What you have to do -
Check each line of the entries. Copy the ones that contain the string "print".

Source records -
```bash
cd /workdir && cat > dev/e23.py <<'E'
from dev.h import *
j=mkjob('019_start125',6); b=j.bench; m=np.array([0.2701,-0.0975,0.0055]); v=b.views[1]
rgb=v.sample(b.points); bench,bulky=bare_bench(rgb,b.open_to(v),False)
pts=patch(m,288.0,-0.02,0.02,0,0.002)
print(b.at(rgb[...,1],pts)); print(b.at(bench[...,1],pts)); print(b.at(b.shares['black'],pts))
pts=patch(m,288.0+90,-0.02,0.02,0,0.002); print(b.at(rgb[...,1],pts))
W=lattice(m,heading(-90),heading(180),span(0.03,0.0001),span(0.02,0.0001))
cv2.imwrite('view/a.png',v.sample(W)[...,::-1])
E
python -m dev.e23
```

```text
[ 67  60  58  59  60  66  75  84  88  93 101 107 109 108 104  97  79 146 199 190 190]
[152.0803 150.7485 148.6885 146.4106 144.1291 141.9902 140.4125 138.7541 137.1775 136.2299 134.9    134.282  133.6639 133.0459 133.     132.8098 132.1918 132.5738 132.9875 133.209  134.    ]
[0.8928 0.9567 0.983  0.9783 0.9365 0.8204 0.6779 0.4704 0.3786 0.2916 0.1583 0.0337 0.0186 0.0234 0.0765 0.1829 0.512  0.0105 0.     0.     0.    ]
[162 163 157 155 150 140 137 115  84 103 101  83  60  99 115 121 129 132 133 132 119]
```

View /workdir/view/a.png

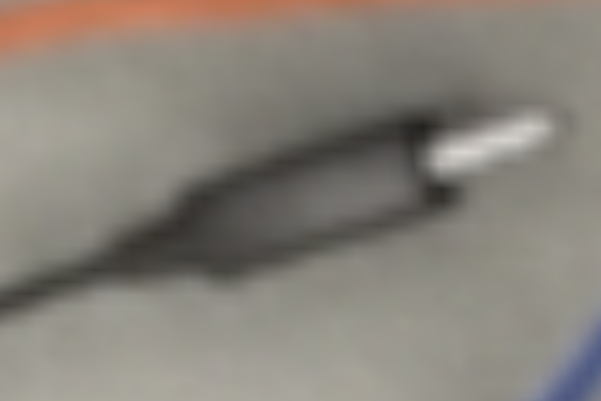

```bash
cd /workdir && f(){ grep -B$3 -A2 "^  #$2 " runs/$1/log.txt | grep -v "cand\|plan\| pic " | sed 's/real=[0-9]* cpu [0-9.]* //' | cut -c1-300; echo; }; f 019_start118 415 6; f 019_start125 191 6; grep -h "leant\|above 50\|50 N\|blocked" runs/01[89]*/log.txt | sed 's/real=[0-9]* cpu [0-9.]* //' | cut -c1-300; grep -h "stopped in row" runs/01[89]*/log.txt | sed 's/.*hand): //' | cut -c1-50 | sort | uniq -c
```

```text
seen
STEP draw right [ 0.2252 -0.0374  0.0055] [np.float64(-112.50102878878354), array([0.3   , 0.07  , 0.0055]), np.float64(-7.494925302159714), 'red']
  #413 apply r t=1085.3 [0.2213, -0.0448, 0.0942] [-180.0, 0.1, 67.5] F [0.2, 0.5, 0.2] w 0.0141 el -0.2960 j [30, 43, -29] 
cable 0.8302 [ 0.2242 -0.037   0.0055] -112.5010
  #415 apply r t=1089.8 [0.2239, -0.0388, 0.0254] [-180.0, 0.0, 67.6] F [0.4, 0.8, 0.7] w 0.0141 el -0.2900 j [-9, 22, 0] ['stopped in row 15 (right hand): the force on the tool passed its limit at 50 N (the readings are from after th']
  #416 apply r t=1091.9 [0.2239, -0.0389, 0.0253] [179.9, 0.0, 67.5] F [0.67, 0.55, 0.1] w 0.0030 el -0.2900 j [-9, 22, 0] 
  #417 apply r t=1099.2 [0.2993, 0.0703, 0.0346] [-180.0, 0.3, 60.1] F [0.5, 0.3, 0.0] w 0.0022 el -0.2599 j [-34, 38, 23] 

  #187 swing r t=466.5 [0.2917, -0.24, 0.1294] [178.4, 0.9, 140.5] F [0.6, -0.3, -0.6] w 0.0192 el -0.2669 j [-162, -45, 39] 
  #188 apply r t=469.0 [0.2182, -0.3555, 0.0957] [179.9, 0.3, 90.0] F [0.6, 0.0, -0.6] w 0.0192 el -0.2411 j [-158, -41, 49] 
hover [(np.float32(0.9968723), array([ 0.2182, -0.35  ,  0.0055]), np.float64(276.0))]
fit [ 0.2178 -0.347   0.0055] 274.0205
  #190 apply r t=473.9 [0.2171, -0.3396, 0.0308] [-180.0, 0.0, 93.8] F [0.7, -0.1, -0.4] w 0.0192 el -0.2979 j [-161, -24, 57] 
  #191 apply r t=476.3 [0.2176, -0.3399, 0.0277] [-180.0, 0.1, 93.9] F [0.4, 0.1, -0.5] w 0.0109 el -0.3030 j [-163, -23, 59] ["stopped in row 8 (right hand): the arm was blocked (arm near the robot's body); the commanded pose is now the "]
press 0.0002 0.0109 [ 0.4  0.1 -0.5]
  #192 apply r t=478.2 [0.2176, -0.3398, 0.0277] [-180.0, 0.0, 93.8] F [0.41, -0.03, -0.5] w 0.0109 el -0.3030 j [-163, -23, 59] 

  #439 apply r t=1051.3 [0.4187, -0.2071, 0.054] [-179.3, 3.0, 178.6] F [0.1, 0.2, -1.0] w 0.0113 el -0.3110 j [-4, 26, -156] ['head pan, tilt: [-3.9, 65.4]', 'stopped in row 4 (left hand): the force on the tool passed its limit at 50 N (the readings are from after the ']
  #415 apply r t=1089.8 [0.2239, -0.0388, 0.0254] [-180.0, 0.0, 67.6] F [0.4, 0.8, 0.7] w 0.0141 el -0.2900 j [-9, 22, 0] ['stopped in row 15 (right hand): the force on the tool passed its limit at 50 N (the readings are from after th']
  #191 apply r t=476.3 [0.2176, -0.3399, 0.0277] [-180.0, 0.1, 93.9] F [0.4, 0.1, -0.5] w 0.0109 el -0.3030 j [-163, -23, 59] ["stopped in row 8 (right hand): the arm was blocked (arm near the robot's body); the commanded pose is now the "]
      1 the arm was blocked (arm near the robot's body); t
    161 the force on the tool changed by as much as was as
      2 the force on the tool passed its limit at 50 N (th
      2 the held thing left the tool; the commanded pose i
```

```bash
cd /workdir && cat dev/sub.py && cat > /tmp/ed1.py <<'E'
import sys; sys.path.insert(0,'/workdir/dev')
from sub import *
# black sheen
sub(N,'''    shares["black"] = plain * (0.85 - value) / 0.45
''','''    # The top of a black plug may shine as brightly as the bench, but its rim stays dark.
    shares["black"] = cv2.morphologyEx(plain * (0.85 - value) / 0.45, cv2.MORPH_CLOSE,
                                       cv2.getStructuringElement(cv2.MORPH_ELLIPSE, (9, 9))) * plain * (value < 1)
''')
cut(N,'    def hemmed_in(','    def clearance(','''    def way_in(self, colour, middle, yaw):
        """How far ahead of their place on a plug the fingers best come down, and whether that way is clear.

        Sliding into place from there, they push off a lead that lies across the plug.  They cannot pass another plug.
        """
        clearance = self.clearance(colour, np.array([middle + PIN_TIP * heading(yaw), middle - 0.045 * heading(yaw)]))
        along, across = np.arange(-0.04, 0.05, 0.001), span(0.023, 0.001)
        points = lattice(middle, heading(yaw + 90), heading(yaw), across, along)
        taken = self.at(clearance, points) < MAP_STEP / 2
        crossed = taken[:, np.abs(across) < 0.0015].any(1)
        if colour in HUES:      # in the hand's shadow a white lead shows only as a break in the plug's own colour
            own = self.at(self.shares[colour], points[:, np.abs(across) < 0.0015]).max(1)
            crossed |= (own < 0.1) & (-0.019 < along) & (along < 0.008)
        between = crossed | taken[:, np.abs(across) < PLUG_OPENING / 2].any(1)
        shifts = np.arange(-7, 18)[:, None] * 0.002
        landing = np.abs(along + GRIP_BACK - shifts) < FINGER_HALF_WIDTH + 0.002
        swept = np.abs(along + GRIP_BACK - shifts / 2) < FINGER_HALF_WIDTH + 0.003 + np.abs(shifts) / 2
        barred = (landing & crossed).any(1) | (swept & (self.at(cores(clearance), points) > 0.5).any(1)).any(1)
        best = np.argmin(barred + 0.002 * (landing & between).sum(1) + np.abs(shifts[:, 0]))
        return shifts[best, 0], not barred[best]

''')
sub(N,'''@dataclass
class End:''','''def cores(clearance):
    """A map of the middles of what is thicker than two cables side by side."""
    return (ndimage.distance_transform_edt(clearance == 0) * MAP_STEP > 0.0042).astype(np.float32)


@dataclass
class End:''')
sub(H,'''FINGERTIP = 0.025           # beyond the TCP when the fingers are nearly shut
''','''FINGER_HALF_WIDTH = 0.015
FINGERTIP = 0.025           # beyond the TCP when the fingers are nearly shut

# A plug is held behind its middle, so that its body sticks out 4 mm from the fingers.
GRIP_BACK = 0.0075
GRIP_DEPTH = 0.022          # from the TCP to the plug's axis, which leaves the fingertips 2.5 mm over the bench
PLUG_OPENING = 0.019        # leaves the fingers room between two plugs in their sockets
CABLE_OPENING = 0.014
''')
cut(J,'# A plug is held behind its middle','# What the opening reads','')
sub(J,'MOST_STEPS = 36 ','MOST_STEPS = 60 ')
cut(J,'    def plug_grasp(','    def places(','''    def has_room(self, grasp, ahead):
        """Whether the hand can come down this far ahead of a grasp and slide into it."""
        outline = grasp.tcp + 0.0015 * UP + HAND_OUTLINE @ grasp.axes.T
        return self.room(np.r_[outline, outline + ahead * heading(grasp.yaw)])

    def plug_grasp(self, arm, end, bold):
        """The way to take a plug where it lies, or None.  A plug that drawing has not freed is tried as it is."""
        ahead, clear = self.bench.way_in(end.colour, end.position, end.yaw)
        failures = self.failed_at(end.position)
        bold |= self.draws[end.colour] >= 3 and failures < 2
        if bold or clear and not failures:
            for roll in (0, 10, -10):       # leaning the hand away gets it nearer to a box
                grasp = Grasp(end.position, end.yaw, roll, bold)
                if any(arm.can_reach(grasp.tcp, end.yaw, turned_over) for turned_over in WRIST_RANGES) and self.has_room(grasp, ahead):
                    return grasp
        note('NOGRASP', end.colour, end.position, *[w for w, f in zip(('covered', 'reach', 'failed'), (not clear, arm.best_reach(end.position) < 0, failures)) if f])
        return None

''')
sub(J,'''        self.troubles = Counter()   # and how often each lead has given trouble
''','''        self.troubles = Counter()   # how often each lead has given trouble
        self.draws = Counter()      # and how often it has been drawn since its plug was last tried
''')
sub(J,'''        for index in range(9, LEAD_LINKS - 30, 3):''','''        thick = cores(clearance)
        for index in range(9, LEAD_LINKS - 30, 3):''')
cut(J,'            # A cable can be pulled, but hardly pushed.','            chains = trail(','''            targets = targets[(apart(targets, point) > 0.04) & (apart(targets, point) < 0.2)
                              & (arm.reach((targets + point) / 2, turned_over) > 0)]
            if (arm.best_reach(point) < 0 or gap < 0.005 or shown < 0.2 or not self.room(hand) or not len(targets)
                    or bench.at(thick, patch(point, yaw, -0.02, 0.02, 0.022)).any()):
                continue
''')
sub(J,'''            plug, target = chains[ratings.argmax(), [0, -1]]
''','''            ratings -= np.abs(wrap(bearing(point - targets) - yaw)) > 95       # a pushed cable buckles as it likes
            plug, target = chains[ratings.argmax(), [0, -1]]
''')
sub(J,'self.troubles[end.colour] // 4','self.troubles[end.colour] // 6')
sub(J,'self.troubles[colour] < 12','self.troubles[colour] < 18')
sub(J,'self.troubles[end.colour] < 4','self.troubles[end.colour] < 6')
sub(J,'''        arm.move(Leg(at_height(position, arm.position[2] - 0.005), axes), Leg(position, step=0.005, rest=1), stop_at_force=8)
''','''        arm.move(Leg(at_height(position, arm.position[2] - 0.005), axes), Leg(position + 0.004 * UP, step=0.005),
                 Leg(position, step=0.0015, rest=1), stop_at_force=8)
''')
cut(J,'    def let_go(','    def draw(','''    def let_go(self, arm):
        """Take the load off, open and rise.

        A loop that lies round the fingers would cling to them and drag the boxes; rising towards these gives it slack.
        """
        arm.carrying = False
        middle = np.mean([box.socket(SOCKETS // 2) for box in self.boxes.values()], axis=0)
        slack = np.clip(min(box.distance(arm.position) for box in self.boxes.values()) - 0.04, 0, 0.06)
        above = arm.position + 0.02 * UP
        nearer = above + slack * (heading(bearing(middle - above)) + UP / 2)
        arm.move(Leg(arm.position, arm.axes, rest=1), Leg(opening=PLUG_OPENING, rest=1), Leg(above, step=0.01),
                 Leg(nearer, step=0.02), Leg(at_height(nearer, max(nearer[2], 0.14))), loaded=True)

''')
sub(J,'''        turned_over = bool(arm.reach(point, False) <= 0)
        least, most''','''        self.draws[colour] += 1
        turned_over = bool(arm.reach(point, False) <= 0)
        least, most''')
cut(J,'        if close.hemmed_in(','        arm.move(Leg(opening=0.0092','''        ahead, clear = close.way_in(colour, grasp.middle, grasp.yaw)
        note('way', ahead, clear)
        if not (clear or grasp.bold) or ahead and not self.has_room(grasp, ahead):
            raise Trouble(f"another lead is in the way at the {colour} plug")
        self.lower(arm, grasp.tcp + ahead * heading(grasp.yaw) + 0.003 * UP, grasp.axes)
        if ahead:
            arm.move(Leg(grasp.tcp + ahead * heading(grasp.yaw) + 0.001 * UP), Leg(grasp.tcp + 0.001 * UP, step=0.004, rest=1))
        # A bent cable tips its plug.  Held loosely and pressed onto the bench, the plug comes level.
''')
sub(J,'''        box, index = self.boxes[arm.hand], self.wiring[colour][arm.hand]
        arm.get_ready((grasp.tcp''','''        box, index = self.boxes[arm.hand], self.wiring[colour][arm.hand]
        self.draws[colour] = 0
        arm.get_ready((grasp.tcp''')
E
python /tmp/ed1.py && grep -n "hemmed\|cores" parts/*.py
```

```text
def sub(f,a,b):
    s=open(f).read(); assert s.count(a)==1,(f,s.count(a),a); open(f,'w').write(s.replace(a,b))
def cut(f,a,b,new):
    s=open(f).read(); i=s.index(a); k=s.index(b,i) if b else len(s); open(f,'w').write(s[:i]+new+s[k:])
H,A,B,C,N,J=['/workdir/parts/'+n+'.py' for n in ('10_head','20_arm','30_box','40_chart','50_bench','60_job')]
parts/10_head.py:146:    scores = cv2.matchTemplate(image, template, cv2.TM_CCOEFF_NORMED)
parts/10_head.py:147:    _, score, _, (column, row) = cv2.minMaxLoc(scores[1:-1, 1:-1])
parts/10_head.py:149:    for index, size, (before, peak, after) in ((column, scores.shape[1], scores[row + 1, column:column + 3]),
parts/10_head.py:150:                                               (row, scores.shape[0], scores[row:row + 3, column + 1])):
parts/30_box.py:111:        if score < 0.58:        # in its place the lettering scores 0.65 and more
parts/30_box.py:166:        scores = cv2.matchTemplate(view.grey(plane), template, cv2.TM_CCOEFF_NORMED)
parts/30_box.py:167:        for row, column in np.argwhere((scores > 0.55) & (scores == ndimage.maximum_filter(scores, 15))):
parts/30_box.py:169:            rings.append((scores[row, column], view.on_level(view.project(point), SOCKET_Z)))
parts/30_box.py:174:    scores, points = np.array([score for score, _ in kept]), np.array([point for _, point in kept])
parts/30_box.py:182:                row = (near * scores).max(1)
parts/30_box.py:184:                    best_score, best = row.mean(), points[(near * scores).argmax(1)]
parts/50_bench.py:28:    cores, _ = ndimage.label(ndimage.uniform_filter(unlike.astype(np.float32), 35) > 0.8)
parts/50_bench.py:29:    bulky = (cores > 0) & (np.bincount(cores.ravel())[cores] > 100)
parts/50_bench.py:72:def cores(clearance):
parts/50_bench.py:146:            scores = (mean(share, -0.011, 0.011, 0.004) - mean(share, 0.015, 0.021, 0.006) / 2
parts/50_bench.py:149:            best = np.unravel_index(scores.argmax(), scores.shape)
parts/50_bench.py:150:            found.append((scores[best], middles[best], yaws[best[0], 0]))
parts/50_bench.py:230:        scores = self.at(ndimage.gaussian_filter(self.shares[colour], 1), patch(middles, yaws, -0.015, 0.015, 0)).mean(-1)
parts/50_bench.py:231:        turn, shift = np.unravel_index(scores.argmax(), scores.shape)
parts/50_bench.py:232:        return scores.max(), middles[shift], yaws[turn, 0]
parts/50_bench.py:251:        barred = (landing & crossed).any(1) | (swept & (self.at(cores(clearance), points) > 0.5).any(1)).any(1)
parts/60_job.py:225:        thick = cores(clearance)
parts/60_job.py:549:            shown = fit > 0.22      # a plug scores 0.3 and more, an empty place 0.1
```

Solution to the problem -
print(b.at(rgb[...,1],pts)); print(b.at(bench[...,1],pts)); print(b.at(b.shares['black'],pts))
pts=patch(m,288.0+90,-0.02,0.02,0,0.002); print(b.at(rgb[...,1],pts))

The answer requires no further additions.